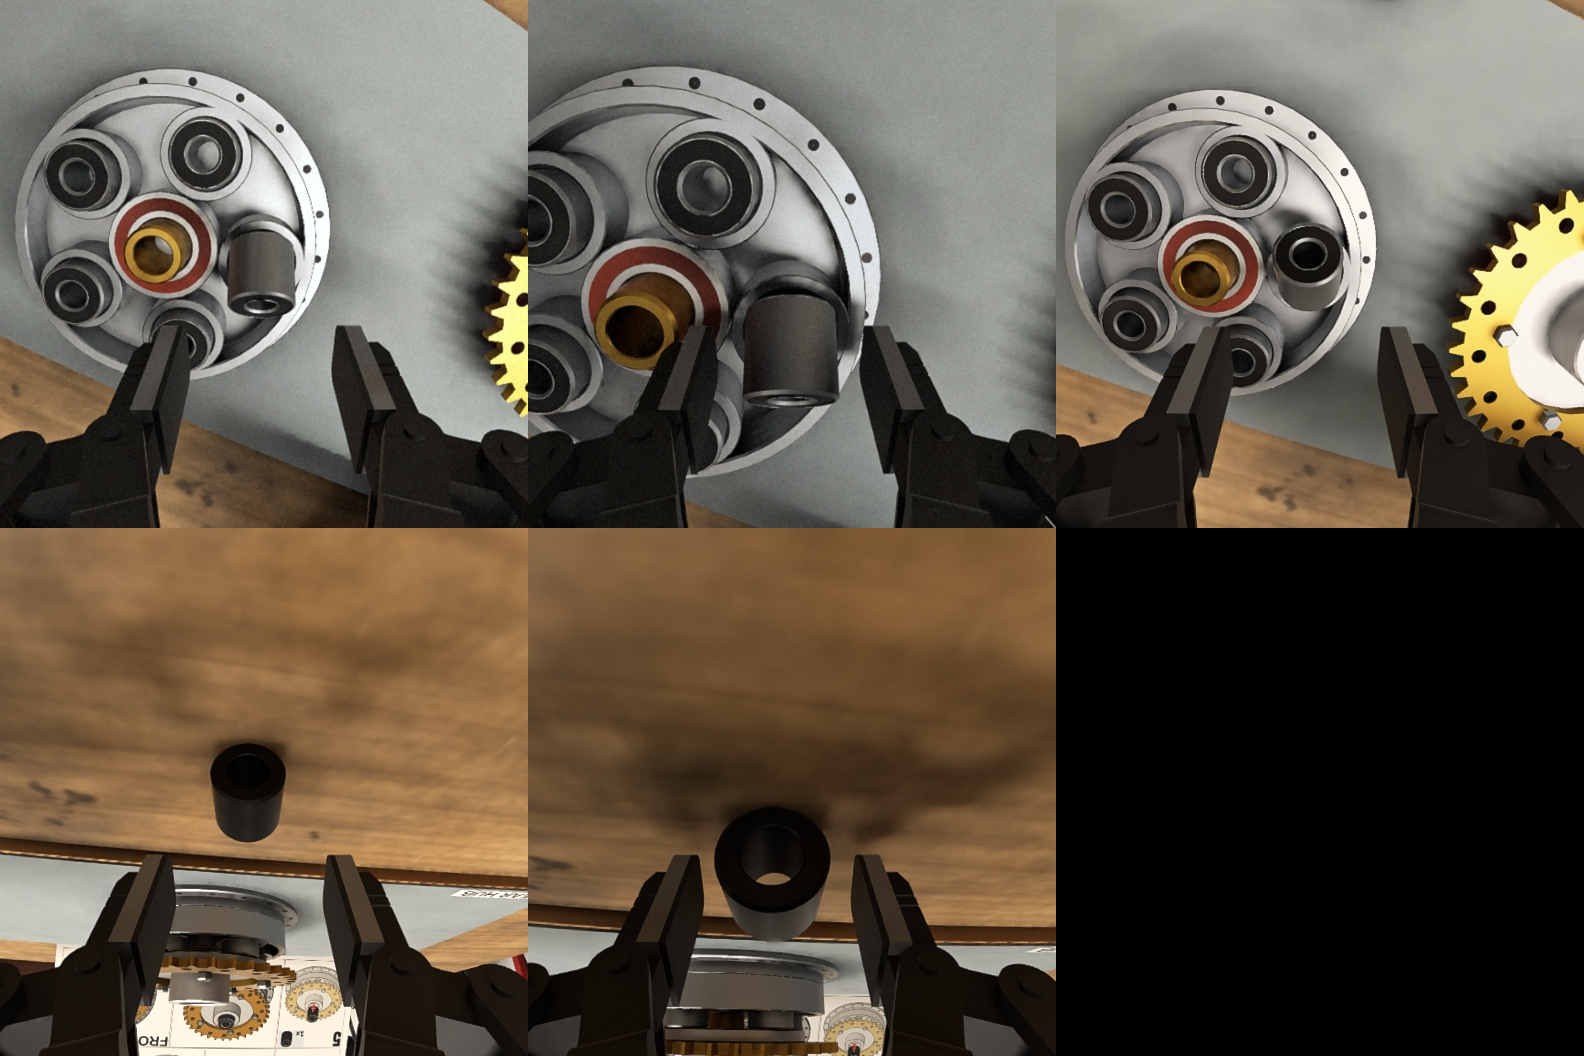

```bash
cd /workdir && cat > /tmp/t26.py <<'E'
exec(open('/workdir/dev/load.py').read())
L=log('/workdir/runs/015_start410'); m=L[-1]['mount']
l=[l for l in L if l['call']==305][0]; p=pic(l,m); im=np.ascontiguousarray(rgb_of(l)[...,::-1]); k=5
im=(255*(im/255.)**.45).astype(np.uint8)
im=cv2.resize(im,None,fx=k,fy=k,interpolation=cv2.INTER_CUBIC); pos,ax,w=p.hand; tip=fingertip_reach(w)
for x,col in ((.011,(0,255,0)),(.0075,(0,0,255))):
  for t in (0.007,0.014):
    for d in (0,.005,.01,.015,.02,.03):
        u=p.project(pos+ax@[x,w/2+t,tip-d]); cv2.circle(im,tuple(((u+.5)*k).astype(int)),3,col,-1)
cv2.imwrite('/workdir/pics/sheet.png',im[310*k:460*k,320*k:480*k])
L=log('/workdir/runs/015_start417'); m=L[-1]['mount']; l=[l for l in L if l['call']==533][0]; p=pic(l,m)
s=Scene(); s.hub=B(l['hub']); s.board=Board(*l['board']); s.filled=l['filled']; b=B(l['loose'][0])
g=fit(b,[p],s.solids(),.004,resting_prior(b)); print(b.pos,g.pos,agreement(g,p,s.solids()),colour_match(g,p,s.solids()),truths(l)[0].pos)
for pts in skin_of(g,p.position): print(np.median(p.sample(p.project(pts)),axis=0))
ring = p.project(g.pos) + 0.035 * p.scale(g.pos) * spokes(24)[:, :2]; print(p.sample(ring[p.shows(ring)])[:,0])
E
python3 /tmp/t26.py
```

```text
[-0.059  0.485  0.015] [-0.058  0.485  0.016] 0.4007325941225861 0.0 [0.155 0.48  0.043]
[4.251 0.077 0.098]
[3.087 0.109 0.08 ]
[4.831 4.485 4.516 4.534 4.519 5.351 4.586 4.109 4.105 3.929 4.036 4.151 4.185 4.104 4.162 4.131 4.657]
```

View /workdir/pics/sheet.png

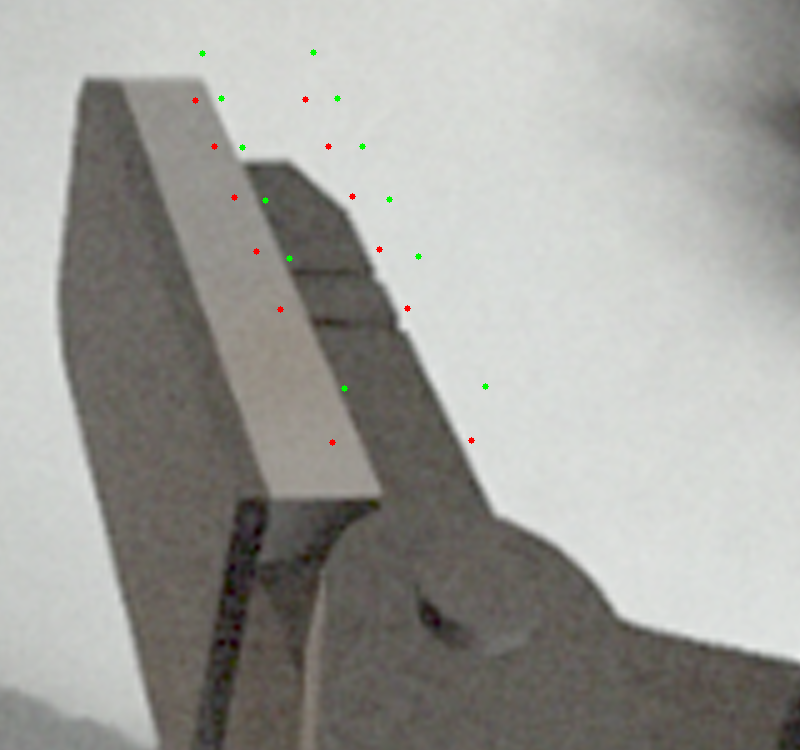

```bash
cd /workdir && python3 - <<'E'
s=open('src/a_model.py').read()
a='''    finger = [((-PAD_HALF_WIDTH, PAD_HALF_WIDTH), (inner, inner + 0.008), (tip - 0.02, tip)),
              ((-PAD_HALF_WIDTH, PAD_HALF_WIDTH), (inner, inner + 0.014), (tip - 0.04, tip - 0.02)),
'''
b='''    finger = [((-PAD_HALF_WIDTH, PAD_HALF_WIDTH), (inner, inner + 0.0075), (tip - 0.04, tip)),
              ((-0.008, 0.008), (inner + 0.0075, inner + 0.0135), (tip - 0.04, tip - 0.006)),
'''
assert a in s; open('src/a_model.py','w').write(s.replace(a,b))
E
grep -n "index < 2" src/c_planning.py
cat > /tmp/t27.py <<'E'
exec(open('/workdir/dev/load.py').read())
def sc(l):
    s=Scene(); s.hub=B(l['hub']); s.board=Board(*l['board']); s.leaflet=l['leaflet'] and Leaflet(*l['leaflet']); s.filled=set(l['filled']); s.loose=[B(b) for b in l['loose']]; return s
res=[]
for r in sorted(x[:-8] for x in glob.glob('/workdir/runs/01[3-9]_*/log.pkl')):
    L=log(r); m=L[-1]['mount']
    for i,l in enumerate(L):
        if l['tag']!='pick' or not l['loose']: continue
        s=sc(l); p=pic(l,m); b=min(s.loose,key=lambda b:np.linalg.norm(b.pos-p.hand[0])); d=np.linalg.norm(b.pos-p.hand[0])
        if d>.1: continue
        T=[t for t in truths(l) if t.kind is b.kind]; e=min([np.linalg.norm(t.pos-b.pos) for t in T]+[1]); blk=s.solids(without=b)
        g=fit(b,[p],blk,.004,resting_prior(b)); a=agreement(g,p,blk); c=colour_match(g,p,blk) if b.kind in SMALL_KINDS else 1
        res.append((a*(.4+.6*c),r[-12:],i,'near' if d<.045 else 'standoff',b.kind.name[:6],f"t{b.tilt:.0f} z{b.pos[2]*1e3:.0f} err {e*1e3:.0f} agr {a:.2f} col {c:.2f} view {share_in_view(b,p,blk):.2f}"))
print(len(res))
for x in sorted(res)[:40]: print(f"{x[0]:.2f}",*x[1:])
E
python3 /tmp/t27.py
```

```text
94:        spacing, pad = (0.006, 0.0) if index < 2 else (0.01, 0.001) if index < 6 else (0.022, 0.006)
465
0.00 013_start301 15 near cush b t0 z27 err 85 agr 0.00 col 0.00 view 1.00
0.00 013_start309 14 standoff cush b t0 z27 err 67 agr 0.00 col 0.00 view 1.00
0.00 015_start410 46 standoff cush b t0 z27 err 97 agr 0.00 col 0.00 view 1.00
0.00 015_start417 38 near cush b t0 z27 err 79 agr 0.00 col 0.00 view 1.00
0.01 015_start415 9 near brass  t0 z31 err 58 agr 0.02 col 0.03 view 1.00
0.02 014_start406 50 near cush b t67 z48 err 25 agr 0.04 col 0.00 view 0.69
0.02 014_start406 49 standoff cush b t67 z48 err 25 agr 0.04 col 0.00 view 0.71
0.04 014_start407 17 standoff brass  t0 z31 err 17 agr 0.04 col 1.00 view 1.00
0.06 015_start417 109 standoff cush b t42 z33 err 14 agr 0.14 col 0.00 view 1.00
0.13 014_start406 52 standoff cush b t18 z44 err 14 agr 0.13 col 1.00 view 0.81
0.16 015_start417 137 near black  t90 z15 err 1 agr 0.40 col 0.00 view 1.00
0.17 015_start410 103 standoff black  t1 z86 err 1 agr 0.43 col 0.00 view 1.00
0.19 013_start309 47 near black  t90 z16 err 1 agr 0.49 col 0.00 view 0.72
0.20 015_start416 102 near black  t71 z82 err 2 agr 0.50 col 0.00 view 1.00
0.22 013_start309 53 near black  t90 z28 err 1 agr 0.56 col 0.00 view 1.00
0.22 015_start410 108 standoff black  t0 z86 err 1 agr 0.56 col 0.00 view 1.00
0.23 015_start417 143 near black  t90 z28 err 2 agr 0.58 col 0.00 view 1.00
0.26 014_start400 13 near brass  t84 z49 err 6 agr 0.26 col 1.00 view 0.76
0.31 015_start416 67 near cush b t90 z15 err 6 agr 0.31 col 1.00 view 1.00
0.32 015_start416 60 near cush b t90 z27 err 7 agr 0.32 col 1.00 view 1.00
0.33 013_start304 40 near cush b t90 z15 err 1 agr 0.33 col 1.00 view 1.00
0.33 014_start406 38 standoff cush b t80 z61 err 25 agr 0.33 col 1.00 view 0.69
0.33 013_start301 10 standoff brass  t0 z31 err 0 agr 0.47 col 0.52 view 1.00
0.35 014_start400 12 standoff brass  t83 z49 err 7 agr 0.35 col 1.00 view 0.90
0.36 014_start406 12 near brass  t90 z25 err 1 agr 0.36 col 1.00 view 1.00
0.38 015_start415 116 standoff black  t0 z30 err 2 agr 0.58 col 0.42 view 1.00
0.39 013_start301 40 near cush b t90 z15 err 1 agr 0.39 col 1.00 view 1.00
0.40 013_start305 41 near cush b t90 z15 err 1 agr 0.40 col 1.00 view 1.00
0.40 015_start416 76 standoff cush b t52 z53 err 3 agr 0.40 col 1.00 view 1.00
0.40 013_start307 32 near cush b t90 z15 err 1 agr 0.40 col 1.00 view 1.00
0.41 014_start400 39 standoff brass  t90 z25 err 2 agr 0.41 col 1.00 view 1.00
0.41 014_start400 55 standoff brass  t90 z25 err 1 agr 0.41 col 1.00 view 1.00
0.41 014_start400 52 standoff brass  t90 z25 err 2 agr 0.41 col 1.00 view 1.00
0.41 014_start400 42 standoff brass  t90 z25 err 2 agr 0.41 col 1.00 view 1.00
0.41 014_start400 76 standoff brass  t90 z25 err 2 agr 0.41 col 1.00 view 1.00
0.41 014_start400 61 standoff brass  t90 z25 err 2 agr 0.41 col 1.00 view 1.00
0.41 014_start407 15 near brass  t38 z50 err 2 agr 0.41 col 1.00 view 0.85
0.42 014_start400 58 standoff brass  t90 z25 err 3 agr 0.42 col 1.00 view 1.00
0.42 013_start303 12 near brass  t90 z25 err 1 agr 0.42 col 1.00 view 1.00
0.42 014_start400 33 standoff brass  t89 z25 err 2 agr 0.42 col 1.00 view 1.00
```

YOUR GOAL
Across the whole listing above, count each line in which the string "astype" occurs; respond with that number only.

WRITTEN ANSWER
2